Krauthammer: Did he even try?

From the beginning, the call to arms was highly uncertain. On Dec. 1, 2009, commander in chief Barack Obama orders 30,000 more Americans into battle in Afghanistan. But in the very next sentence, he announces that an American withdrawal will begin after 18 months.

Astonishing. A surge of troops -- overall, Obama has tripled our Afghan force -- with a declaration not of war but of ambivalence. Nine months later, Marine Corps Commandant James Conway admitted that this decision was "probably giving our enemy sustenance." This wasn't conjecture, he insisted, but the stuff of intercepted communications testifying to the enemies' relief that they simply had to wait out the Americans.

What kind of commander in chief sends tens of thousands of troops to war announcing in advance a fixed date for beginning their withdrawal? One who doesn't have his heart in it. One who doesn't really want to win but is making some kind of political gesture. One who thinks he has to be seen as trying but is preparing the ground -- meaning, the political cover -- for failure.

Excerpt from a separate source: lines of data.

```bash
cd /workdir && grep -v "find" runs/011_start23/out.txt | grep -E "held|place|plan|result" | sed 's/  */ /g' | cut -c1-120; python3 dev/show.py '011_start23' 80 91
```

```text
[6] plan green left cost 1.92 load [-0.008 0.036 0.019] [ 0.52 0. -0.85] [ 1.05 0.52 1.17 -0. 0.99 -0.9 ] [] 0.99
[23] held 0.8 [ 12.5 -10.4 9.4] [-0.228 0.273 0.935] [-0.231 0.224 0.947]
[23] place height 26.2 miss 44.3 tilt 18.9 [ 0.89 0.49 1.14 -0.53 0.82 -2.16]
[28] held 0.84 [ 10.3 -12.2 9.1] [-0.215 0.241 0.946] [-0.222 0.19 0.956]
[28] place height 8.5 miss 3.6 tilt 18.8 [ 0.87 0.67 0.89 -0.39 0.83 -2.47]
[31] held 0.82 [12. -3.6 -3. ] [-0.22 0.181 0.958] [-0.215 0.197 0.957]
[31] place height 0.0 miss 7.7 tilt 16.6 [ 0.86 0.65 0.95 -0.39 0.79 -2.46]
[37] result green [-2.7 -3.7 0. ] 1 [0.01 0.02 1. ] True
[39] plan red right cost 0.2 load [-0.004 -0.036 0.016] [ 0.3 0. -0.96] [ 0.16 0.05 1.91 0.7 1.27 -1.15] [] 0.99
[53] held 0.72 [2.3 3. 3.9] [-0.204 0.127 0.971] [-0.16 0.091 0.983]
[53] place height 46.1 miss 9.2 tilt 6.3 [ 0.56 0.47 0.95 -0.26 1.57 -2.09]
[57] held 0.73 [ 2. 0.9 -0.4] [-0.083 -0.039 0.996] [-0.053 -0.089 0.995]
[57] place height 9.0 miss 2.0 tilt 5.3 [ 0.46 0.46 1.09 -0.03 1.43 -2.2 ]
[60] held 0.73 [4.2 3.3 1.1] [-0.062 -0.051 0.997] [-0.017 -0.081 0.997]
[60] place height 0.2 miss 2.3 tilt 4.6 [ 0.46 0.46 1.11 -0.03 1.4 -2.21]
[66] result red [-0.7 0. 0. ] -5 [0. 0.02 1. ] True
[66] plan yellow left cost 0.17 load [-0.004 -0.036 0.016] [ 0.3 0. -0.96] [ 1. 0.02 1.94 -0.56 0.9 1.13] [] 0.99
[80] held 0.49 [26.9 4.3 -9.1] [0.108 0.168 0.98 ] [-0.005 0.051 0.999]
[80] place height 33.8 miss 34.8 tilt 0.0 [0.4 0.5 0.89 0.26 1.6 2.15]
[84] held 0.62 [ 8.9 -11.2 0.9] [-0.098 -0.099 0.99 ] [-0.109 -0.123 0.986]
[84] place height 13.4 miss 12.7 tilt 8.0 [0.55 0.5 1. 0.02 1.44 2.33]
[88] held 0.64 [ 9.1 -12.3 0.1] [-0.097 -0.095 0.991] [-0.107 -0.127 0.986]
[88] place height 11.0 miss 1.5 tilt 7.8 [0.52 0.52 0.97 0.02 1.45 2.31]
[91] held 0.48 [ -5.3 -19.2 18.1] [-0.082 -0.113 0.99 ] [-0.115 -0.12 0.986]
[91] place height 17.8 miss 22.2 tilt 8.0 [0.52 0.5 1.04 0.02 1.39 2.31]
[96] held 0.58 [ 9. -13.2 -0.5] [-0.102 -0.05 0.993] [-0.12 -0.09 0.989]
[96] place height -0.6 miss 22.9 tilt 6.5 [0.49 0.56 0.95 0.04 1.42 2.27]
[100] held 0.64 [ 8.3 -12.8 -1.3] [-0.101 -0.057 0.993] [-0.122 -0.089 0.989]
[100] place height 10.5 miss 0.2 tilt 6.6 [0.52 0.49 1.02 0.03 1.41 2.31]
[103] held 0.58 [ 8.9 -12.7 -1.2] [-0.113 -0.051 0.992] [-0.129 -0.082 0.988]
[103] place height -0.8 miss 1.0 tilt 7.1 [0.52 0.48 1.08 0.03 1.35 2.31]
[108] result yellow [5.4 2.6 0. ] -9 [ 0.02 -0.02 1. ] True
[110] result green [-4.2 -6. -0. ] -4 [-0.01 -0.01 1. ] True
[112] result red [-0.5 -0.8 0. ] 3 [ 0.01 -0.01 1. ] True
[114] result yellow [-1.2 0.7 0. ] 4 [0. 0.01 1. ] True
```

Until now, the above was just inference from the president's public rhetoric. No longer. Now we have the private quotes. Bob Woodward's new book, drawing on classified memos and interviews with scores of national security officials, has Obama telling his advisers: "I want an exit strategy." He tells the country publicly that Afghanistan is a "vital national interest," but he tells his generals that he will not do the kind of patient institution-building that is the very essence of the counterinsurgency strategy that Gens. Stanley McChrystal and David Petraeus crafted and that he -- Obama -- adopted.

Moreover, he must find an exit because "I can't lose the whole Democratic Party." This admission is the most crushing of all. (Continues here)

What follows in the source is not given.